Details of the ship or squadron are scribbled into a 3x5 card. A task force is (perhaps) a short stack of these cards.

I therefore also propose damage to be in the style of Mayday: hits are crits, and after a certain number of crits, your unit is "dispersed" (if you're playing on the one-ship-per-unit scale, dispersed absolutely means destroyed).
I can see this.
 
I recall also that "hits are crits" is also TNE Battle Rider's mantra. So both Marc Miller and Frank Chadwick are in that corner. How can I oppose them.

This tends to make space combat deadly. Which is what Traveller is already known for in personal combat. This also shortens the game. All wins.
 
Using the Traditional game phases:

A. Intruder's Turn
1. Intruder moves
2. Intruder beams attack
3. Native beams return fire
4. Intruder consolidation and dispersal, launch and recovery
5. Intruder Admiral's/Commander's Orders

B. Native's Turn (same essential phases as Intruder)

C. Interphase
1. Asteroids move
2. Planets move
3. Derelicts move
 
Let me see...

I recall also that "hits are crits" is also TNE Battle Rider's mantra. So both Marc Miller and Frank Chadwick are in that corner. How can I oppose them.

This tends to make space combat deadly. Which is what Traveller is already known for in personal combat. This also shortens the game. All wins.
Well, for one thing not every hit will hit something vital, maybe they just blasted the ship's entire supply of toilet tissue. Not cool, but not critical either.

Crits should be for vital components and should have succeeded by a significant margin. Hitting just on the nose, or 1-3 under the TN is just a hit, 4> under is a crit..maybe, maybe more like 6 under TN.

But I agree not every hit is a critical.
 
Yes, that's how Mayday does it. Not every hit does something, but when it does, it's a crit.
 
Back to the counter.

I propose using Mayday as the inspiration for the actual counters. The only thing they have is (1) a silhouette and (2) an ID number.

Details of the ship or squadron are scribbled into a 3x5 card.
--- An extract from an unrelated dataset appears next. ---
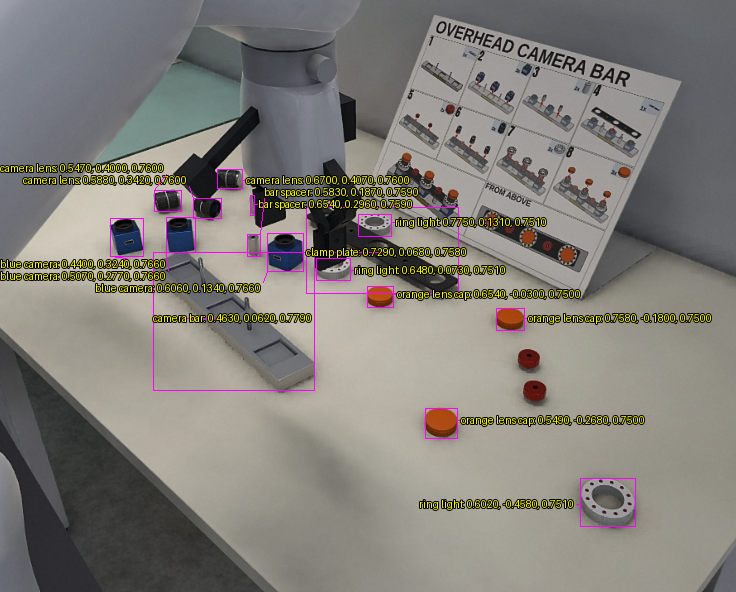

A task force is (perhaps) a short stack of these cards.

I therefore also propose damage to be in the style of Mayday: hits are crits, and after a certain number of crits, your unit is "dispersed" (if you're playing on the one-ship-per-unit scale, dispersed absolutely means destroyed).

That's not a good description of mayday - mayday is cumulative damage, just like Book 2.
CT HG is the crits - every hit knocks something down.